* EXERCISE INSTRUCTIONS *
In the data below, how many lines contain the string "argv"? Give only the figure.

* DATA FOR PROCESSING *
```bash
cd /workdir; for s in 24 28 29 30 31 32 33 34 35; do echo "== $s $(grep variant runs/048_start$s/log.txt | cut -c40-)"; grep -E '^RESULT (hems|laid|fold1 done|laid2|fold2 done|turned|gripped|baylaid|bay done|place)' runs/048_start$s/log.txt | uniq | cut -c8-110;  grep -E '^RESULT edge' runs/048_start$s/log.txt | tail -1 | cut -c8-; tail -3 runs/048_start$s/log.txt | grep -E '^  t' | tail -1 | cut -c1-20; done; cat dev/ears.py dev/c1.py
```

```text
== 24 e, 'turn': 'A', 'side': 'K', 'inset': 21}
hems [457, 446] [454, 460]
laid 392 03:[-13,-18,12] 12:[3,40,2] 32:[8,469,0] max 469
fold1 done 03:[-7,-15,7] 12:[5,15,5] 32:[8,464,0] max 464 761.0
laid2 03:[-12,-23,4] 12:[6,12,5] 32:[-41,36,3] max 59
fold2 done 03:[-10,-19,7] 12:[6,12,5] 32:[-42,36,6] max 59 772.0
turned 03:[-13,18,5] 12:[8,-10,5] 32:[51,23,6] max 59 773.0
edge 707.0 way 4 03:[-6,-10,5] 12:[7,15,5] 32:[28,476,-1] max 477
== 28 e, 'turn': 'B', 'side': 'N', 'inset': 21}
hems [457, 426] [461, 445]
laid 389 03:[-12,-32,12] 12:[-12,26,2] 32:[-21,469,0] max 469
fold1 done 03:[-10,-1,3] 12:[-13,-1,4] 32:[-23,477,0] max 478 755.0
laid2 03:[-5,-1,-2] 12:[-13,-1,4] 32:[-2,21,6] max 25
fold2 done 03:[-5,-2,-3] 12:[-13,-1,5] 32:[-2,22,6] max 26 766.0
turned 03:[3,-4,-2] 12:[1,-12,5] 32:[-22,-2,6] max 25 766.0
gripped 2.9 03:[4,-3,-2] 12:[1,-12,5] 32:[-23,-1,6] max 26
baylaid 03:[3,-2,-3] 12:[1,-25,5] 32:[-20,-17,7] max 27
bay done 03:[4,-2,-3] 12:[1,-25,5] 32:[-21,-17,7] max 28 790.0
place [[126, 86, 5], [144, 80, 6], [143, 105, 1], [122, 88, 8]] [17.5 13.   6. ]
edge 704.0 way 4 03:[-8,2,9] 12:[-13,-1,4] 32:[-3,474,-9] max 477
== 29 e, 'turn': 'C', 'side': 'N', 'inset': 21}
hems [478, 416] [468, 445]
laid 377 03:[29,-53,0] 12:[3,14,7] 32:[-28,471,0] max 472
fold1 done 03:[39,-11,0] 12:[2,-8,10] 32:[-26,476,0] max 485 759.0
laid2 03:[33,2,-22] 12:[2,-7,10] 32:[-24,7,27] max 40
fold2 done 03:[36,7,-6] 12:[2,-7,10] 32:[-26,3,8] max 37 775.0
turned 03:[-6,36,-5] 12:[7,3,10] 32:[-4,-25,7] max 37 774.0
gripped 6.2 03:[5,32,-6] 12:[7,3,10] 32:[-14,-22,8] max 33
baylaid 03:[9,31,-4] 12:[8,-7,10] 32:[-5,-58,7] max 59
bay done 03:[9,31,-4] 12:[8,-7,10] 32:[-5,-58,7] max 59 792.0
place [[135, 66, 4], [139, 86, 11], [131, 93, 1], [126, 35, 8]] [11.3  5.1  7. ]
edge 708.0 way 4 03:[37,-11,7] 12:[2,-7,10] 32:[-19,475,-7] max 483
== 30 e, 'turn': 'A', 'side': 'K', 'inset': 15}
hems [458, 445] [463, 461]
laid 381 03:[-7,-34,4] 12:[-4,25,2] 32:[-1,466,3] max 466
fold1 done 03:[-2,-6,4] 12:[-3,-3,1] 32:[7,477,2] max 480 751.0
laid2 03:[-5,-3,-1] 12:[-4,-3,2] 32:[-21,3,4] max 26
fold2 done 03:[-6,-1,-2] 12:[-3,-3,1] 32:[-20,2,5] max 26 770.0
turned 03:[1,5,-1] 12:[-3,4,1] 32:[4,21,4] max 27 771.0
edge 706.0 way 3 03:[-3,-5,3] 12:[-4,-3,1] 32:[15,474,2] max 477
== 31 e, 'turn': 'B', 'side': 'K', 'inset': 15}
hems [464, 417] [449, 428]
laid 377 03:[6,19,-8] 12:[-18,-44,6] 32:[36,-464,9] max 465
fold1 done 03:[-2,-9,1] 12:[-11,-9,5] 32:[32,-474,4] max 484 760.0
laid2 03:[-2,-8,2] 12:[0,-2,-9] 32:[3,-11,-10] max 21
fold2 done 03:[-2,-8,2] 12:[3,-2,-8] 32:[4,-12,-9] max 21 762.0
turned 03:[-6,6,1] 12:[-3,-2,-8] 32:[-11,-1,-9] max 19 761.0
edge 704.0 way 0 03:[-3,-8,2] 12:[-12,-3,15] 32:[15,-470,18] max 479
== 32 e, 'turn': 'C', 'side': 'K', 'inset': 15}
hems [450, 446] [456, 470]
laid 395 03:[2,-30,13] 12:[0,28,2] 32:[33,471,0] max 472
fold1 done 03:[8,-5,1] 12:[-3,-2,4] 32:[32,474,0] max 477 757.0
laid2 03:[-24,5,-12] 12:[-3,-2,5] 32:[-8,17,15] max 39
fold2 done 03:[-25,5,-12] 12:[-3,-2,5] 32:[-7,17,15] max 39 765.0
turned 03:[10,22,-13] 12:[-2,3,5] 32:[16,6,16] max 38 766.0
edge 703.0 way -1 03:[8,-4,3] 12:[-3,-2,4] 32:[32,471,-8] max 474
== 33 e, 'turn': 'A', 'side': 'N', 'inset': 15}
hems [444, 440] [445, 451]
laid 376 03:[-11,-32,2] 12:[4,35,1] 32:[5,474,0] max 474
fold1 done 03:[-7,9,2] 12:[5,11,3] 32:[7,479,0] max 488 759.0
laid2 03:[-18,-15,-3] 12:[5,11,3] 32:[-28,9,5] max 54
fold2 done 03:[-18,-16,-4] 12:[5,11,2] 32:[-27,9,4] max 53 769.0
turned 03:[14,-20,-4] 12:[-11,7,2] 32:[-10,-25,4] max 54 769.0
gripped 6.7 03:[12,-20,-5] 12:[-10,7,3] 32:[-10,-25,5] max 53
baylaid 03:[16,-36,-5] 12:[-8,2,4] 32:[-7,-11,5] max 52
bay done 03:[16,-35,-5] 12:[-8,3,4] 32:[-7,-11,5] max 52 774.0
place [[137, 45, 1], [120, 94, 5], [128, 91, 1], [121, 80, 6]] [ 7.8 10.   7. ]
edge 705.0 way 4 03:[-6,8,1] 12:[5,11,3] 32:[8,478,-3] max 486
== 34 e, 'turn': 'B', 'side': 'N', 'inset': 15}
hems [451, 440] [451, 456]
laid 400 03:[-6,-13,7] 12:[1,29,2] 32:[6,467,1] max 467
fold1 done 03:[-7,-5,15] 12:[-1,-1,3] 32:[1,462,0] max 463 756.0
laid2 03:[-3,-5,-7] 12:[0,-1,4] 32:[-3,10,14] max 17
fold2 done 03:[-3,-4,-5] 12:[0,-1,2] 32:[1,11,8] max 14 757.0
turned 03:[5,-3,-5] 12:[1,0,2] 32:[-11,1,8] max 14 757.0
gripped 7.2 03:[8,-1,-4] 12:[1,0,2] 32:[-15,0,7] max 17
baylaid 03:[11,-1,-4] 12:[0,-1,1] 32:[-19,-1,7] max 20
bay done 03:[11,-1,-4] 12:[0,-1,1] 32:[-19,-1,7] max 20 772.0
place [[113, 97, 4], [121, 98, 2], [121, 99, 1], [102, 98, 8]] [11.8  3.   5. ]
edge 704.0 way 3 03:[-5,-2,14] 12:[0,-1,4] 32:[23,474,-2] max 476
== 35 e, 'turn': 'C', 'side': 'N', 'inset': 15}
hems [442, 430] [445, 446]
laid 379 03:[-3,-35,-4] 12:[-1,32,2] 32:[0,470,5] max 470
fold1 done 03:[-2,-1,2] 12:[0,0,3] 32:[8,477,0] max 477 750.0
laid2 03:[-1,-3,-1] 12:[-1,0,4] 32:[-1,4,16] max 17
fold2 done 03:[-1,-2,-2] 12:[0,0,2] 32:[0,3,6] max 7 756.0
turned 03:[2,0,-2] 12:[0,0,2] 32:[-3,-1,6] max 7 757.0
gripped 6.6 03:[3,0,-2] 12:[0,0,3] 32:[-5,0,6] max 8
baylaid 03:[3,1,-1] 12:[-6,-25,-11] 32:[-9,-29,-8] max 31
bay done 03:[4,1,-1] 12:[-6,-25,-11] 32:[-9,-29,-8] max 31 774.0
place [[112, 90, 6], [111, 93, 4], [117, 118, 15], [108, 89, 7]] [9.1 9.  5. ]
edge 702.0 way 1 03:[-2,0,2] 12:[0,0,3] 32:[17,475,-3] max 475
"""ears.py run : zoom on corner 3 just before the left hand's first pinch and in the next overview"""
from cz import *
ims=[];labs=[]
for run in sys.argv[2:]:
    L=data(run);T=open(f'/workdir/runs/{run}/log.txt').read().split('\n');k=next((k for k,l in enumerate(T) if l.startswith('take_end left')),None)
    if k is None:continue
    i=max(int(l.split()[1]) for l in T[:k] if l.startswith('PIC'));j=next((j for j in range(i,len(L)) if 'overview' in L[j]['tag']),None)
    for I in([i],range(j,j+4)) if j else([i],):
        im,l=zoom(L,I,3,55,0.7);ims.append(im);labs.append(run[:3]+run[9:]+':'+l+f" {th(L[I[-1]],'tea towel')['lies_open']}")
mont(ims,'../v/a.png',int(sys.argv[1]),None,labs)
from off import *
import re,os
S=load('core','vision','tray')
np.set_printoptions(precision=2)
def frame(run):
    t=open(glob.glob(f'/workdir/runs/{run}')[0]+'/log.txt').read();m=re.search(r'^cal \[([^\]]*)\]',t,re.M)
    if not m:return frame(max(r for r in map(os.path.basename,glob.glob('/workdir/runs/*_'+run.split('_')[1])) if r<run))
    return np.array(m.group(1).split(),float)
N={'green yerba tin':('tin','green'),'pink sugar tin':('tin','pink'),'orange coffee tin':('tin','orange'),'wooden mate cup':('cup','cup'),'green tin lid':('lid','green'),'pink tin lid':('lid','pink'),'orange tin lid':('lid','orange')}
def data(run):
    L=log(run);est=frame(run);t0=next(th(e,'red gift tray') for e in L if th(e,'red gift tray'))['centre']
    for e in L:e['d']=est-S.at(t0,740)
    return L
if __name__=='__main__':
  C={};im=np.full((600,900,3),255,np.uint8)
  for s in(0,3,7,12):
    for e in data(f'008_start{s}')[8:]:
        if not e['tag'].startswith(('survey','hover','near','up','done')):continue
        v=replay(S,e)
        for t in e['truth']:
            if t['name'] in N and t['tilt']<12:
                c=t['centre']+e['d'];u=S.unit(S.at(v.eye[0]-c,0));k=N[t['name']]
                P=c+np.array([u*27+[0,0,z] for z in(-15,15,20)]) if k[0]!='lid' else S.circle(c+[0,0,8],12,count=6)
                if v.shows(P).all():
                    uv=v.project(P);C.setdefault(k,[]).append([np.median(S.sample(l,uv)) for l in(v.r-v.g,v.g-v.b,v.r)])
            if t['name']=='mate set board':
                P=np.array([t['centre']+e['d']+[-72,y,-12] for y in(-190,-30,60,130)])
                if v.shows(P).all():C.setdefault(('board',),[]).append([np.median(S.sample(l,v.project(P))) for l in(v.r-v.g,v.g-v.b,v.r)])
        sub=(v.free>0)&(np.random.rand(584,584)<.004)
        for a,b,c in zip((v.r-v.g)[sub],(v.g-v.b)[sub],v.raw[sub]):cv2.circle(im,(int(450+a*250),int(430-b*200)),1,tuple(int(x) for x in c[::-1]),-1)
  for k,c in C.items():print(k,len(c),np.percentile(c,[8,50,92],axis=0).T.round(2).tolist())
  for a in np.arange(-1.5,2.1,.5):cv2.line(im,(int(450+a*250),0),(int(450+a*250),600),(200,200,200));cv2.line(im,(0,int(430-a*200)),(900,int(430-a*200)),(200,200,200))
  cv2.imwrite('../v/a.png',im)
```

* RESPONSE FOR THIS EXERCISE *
2